Les ministres ont en outre été informés de la mise en œuvre de mesures de lutte contre le terrorisme dans le prolongement de la déclaration faite par les dirigeants de l’Union européenne le 12 février 2015, et sont convenus d'accomplir des progrès sur un certain nombre de priorités avant la prochaine réunion, qui aura lieu en décembre.

La présidence a informé le Conseil de l'état d'avancement des travaux menés sur une directive relative à l'utilisation des données des dossiers passagers pour la prévention et la détection des infractions terroristes et des formes graves de criminalité, ainsi que pour les enquêtes et les poursuites en la matière.

"Les discussions politiques avec le Parlement européen sont en cours. Nous sommes convaincus de pouvoir parvenir, avant la fin de l’année, à un accord politique qui nous permettra d'aboutir à un résultat équilibré et apportera une véritable protection supplémentaire à nos citoyens, tout en tenant pleinement compte à la fois des besoins opérationnels et de la protection des données et des droits fondamentaux", explique Etienne Schneider, ministre de la sécurité intérieure de Luxembourg et président du Conseil. 

Protection des données

Le Conseil a arrêté sa position de négociation concernant le projet de directive relative à la protection des données. Cela permet à la présidence luxembourgeoise d'entamer les discussions avec le Parlement européen sur ce volet du paquet législatif relatif à la protection des données. L'autre volet, à savoir le règlement général sur la protection des données, fait déjà l'objet de négociations avec le Parlement. Le projet de directive établit des règles concernant la protection des données à caractère personnel traitées à des fins de prévention et de détection des infractions pénales, d'enquêtes et de poursuites en la matière ou d'exécution de sanctions pénales ou de protection contre les menaces pour la sécurité publique et de prévention de telles menaces.

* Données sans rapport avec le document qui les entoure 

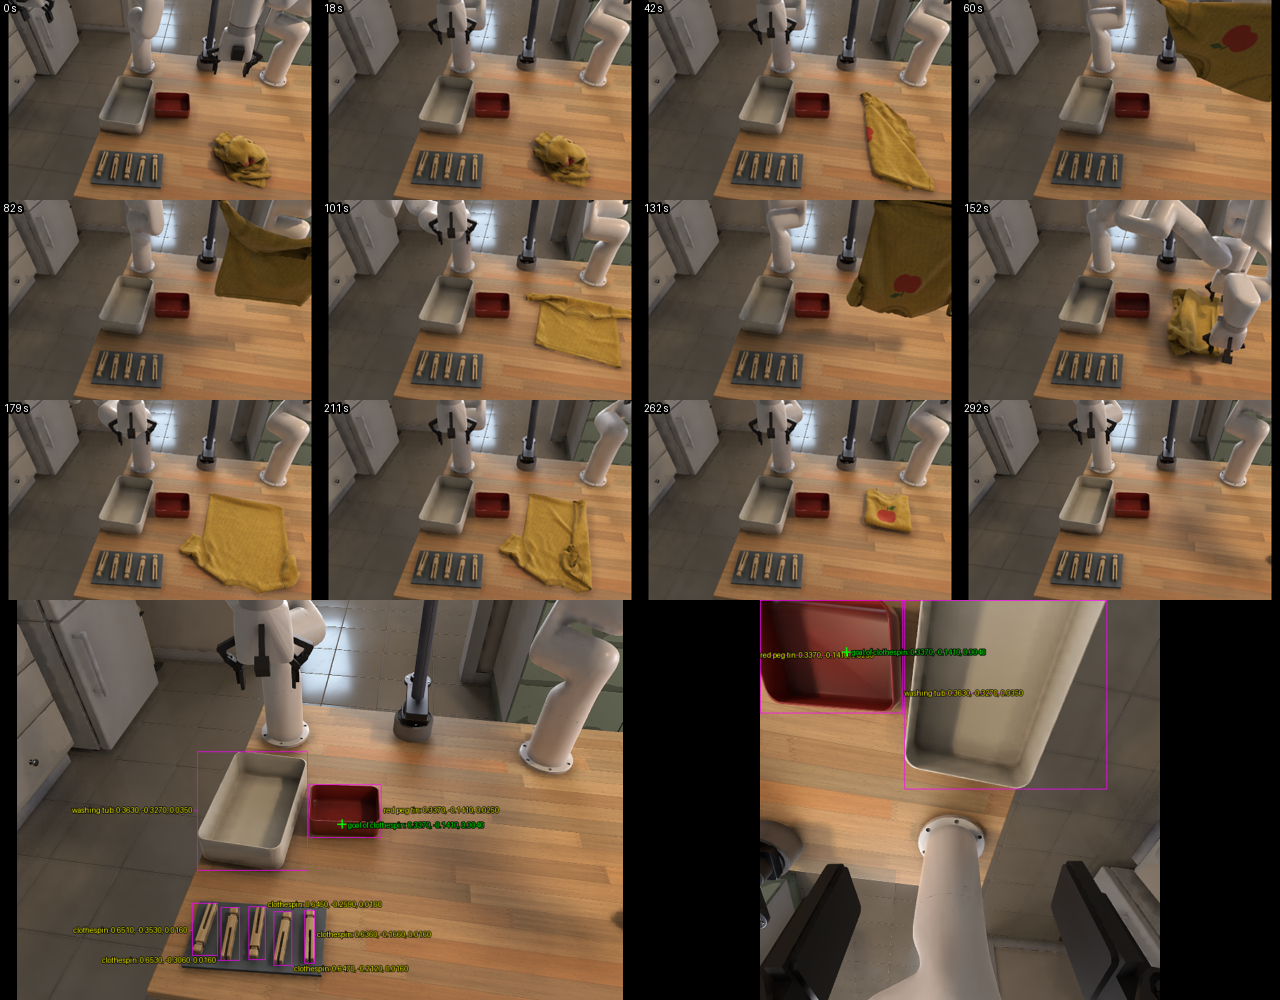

"L'accord d'aujourd'hui est une étape décisive en vue de parvenir à un accord global sur le train de mesures relatives à la protection des données dans l'UE d'ici la fin de l'année", a déclaré Félix Braz, ministre de la justice luxembourgeois et président du Conseil.

La Commission a également informé le Conseil des conséquences qui découlent de l'arrêt rendu, le 6 octobre 2015, par la Cour de justice de l'Union européenne, qui a déclaré invalide la décision de la Commission relative à la sphère de sécurité.

Parquet européen

Le Conseil a approuvé à titre provisoire certains articles du projet de règlement portant création du Parquet européen. Ces articles établissent des règles concernant en particulier le déroulement des enquêtes et des poursuites pénales devant les tribunaux nationaux, et portent également sur les droits procéduraux des suspects et des personnes poursuivies. La création d’un Parquet européen vise à contribuer à la lutte contre les infractions portant atteinte aux intérêts financiers de l'UE. Les travaux se poursuivront en vue de parvenir à un accord au sein du Conseil sur les autres parties du règlement.

Soutien à la Grèce

Le Conseil a adopté un règlement qui permettra à la Grèce d'utiliser au mieux les fonds de l'UE et d'améliorer la liquidité afin de stimuler la croissance et de créer des emplois. Le principal objectif du règlement consiste à remédier au manque de fonds publics disponibles pour financer les investissements dont la Grèce a tant besoin, et à faire en sorte que les Fonds structurels et d'investissement européens puissent produire des effets tangibles aussi vite que possible.